Satirical magazine in Turkey (1908–1955)

Karagöz (Black Eye; کاراگوز) was an Ottoman, later Turkish, satirical magazine published from 1908 to 1955 twice a week in Istanbul. Its title has its origin in one of the protagonists of the traditional Ottoman shadow play, who acted together with his friend Hacivat. Karagöz was a common person, well known for his sharp tongue and clear criticism of politics and society. Both of them appear on each front page of the magazine.

Among the numerous humorous magazines published since the pioneer Diyojen, Karagöz was prominent with its more than 40 years publication period. The scope of their historical and chronological documentation - from the Second Ottoman Constitutional Period, First World War, the Turkish War of Independence up to the founding of the Turkish Republic - is unique.

Ali Fuad Bey, the founder of the magazine, is considered to be the first Turkish cartoonist and was the publisher of numerous other magazines. In the first years' editions, all the cartoons were designed by Ali Fuad Bey himself, Mehmed Baha and Halil Naci. After Ali Fuad Bey's death in 1919, the well-known journalist Mahmud Sadık became editor-in-chief. Fuad's sister and heiress Fatma sold the magazine in 1935 to the Republican People's Party. One of the contributors of Karagöz during this period was Ratip Tahir Burak, a well-known Turkish cartoonist.

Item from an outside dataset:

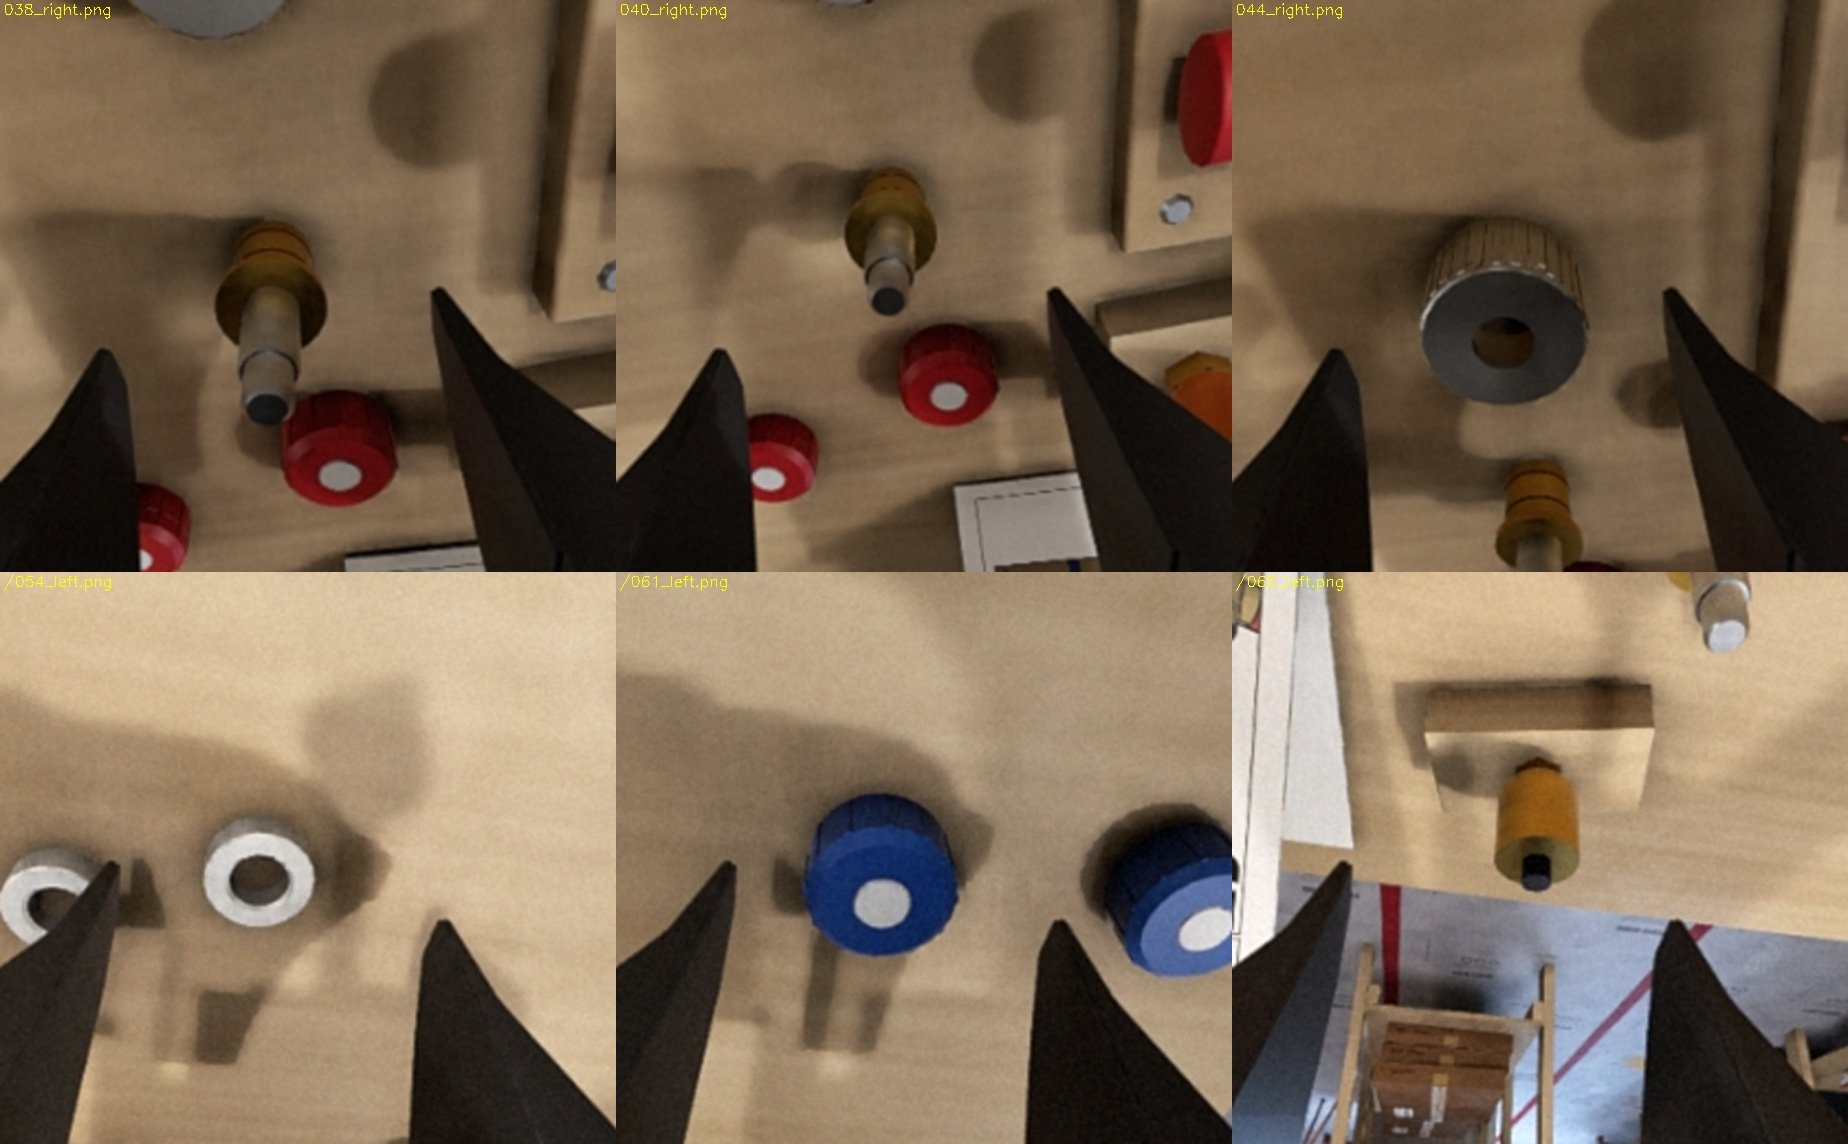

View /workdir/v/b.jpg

The articles of the magazine were written in a popular, easy to understand and humorous language. The numerous colored and black and white cartoons also offered a clear understanding of the political, social, economic and cultural events of the time. An issue consisted of four pages, the first of which was reserved for the dialogues between Karagöz and Hacivat (Muhavere) and was devoted to daily politics and everyday problems. The popular editorial "Karagözs Monologues" featured the relationship between man and woman, the lifestyle and the social conditions of women of Istanbul and the general women debates. Later, the publication of poems and lyrics was added.

Karagöz was one of the publications which featured a cartoon of Mustafa Kemal during the Turkish War of Independence. The cartoon was published in the magazine on 16 February 1921.